Segundo a fabricante de aviões, com a liminar os trabalhadores demitidos ficaram impedidos de ser contratados por outra companhia, "de movimentar suas contas de FGTS, incluindo a multa de 40% já depositada pela empresa", e de dar entrada na documentação para recebimento do seguro-desemprego.

O comunicado sugere, ainda, que a empresa pode não pagar o salário desses trabalhadores em março. "A liminar concedida não estabelece a reintegração ao emprego ou garantia de emprego ou salários pelo período de sua vigência", diz o documento.

O advogado do sindicato, Aristeu Pinto Neto, disse por meio da nota que "a decisão do TRT é clara e não deixa nenhuma dúvida: as demissões foram suspensas, o que significa que os contratos ainda estão em vigor e, portanto, os trabalhadores deverão receber o salário referente ao tempo que durar a suspensão, com certeza."

Segundo a central sindical Conlutas, à qual é ligado o Sindicato dos Metalúrgicos de São José dos Campos, o comunicado "não tem fundamento".

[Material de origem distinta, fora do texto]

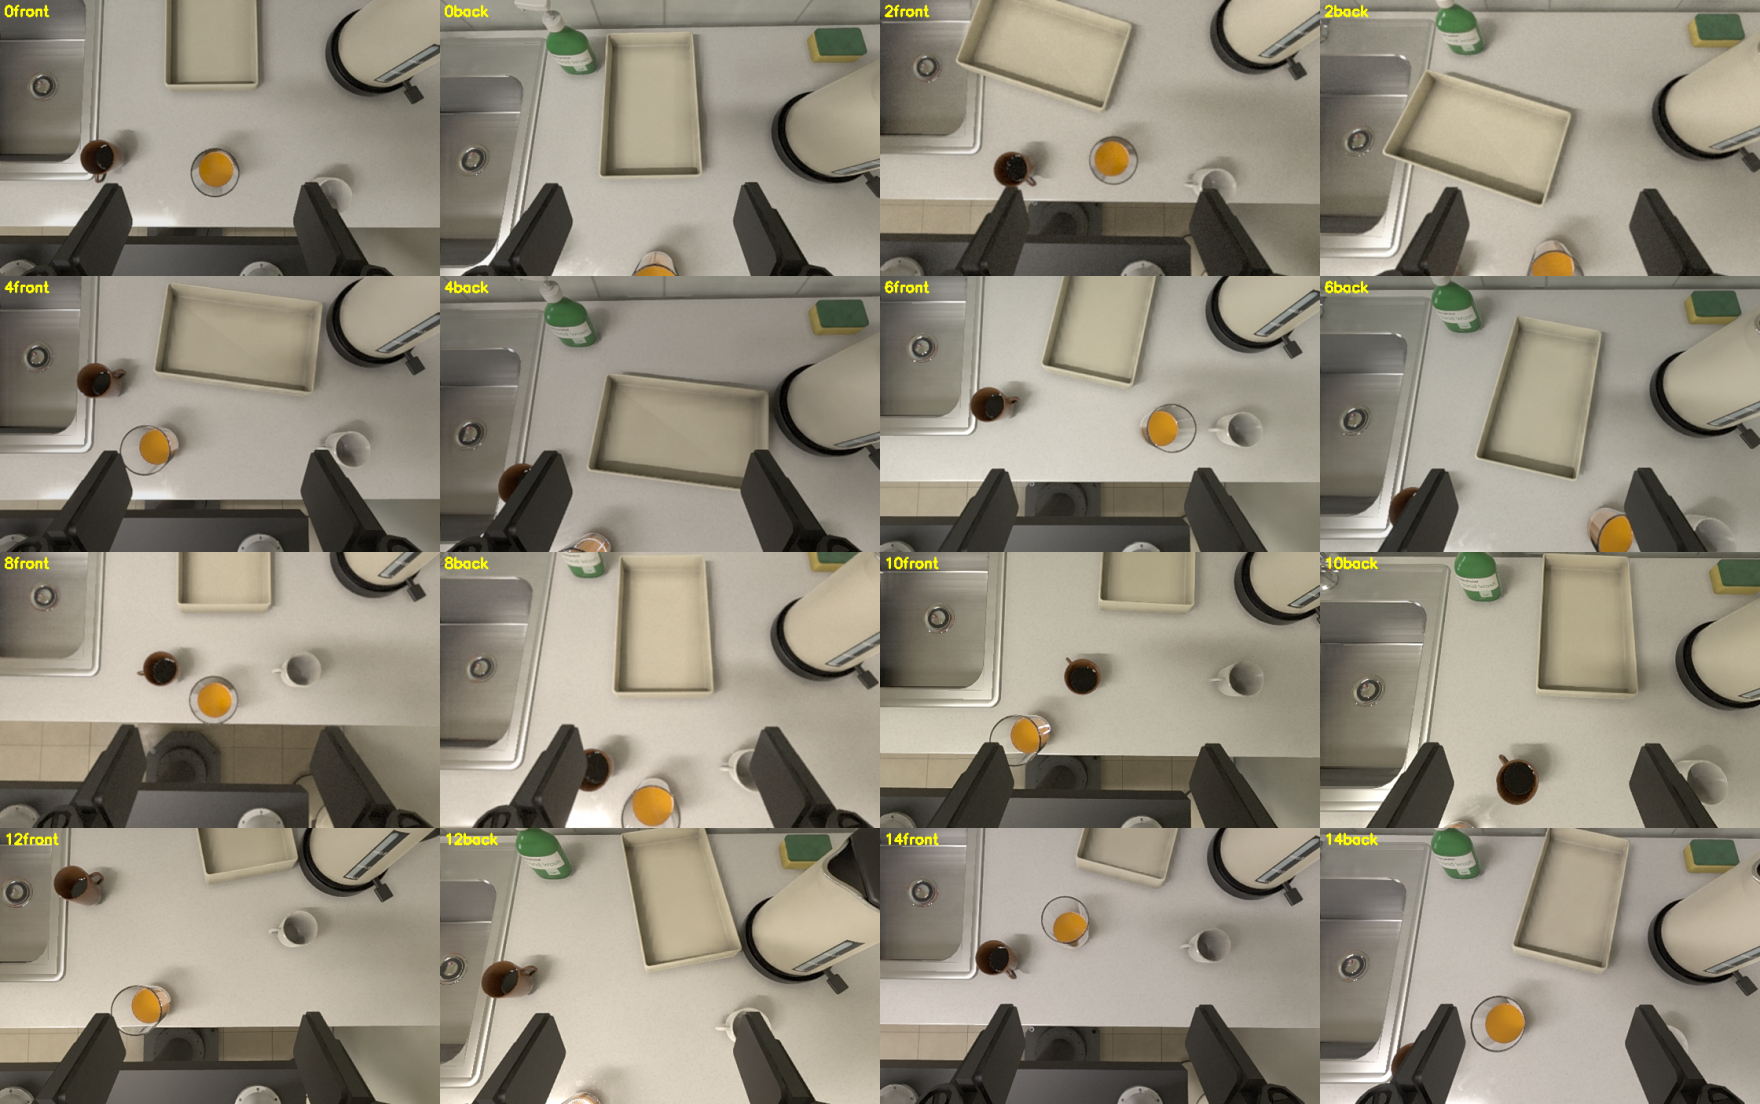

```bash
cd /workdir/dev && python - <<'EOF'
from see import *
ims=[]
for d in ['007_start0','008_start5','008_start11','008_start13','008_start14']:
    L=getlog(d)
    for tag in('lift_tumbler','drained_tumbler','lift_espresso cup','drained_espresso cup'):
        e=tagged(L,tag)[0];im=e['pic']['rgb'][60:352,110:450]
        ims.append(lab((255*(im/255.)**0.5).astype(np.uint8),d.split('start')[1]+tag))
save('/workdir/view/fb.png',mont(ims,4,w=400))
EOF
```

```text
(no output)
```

"É verdade que a reintegração definitiva só ocorrerá quando houver uma decisão da Justiça, mas, enquanto a liminar estiver em vigência, todos os direitos dos trabalhadores estão assegurados. (Com esse comunicado) a empresa está tentando pressionar os trabalhadores", diz José Maria de Almeida, o Zé Maria, um dos coordenadores da central Conlutas.

Impasse
Sindicatos ligados aos funcionários reuniram-se, sem sucesso, na segunda-feira com a diretoria da empresa, em encontro promovido pelo Tribunal Regional do Trabalho (TRT) de Campinas.

Os sindicalistas defenderam a reintegração dos funcionários desligados, "hipótese que a Embraer não pode absolutamente considerar", afirma o comunicado da empresa. Em contrapartida, a companhia ofereceu uma indenização adicional aos demitidos de R$ 1.600, proposta que foi rejeitada.

A Embraer acrescenta que, de acordo com sua política de participação nos lucros, pagará em abril, para todos os funcionários (inclusive os 4.200 demitidos), os valores relativos aos resultados apurados no exercício de 2008.